2. The majority opinion suggests that “[a] contrary conclusion would produce absurd results.” As the majority opinion explains:If the mere fact that an activity is expressive meant that there was a First Amendment right to engage in that activity, irrespective of the context in which the activity occurs, then the First Amendment would protect the right of any voter to participate in the debates of the state legislature. After all, such debates are highly expressive in nature. Yet, no one would maintain that the First Amendment prohibits limiting participation in such debates to members of the state legislature.Maj. Op. at 20. This hypothetical reveals the error in the majority opinion's reasoning. No one would argue that the calculus for determining whether the First Amendment protects a particular speech act is whether that act is expressive; this argument slays a mere straw man. Nor is legislative effect dispositive. As discussed above, the act in Carrigan was expressive in nature (and unprotected by the First Amendment) and the act in Doe was legislative in effect (and protected by the First Amendment). Neither fact was determinative. Instead, the correct test is whether the speech act is one that belongs to the individual and thus is constitutionally protected or one that stems from a governmental authority that has been democratically apportioned and thus can be limited by the entity which granted the authority. Acting as a legislator is a legislative activity. Acting as a ballot initiative signatory is a First Amendment activity.
3. Doe was decided June 24, 2010, five months after Citizens United was handed down.
1. Plaintiffs comprising the Associations are Chula Vista Citizens for Jobs and Fair Competition and the Associated Builders and Contractors, Inc. (“Associations”). Plaintiffs comprising the Individual Plaintiffs are Lori Kneebone and Larry Breitfelder (“Individual Plaintiffs”).

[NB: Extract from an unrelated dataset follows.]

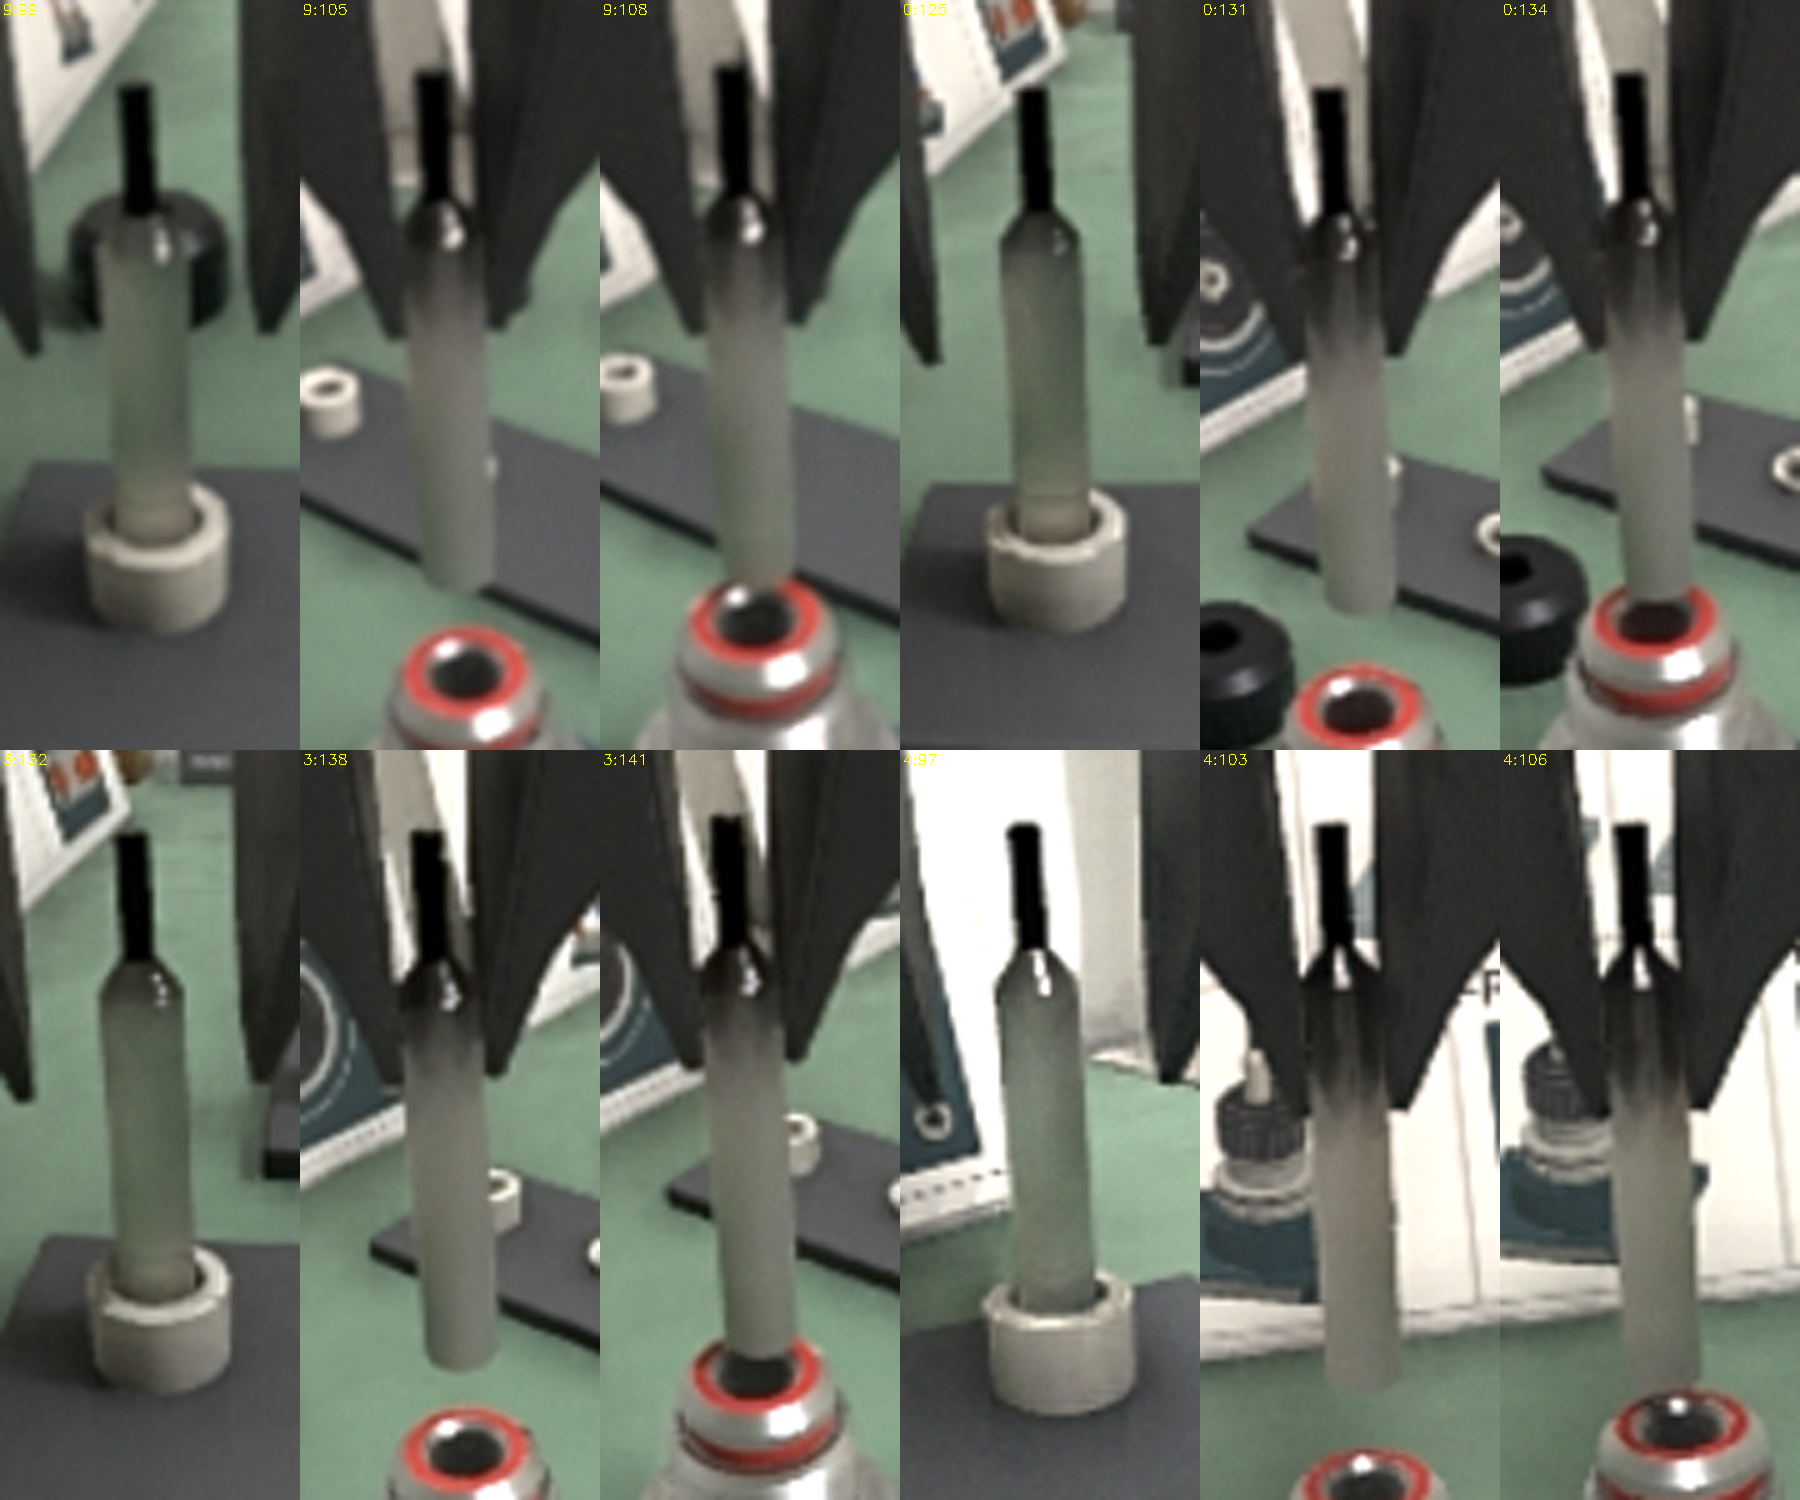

2. In fact, California law gives an official proponent more authority than a legislator who, despite having sponsored and championed a piece of legislation through the California legislature, would not have a right to intervene in court on behalf of the legislation after it had been codified. See Perry, 265 P.3d at 1021 (noting that legislators would not be afforded the ability to intervene on behalf of a law that they had sponsored, before holding that official proponents could so intervene). The United States Supreme Court has held that an official proponent under California law is not equivalent to an elected, public official for Article III purposes under the Federal Constitution. Hollingsworth, 133 S.Ct. at 2662. The California Supreme Court, however, retains supreme authority to define the role of an official proponent under state law. See, e.g., Pembaur v. City of Cincinnati, 475 U.S. 469, 481–82 (1986); R.R. Comm'n of Cal. v. L.A. Ry. Corp., 280 U.S. 145, 152 (1929).
3. I do not reach the question whether the people's informational interest is sufficiently important, because I would hold that the government's interest in preserving the integrity of the electoral process alone is sufficiently important to sustain the minimal burden on official proponents.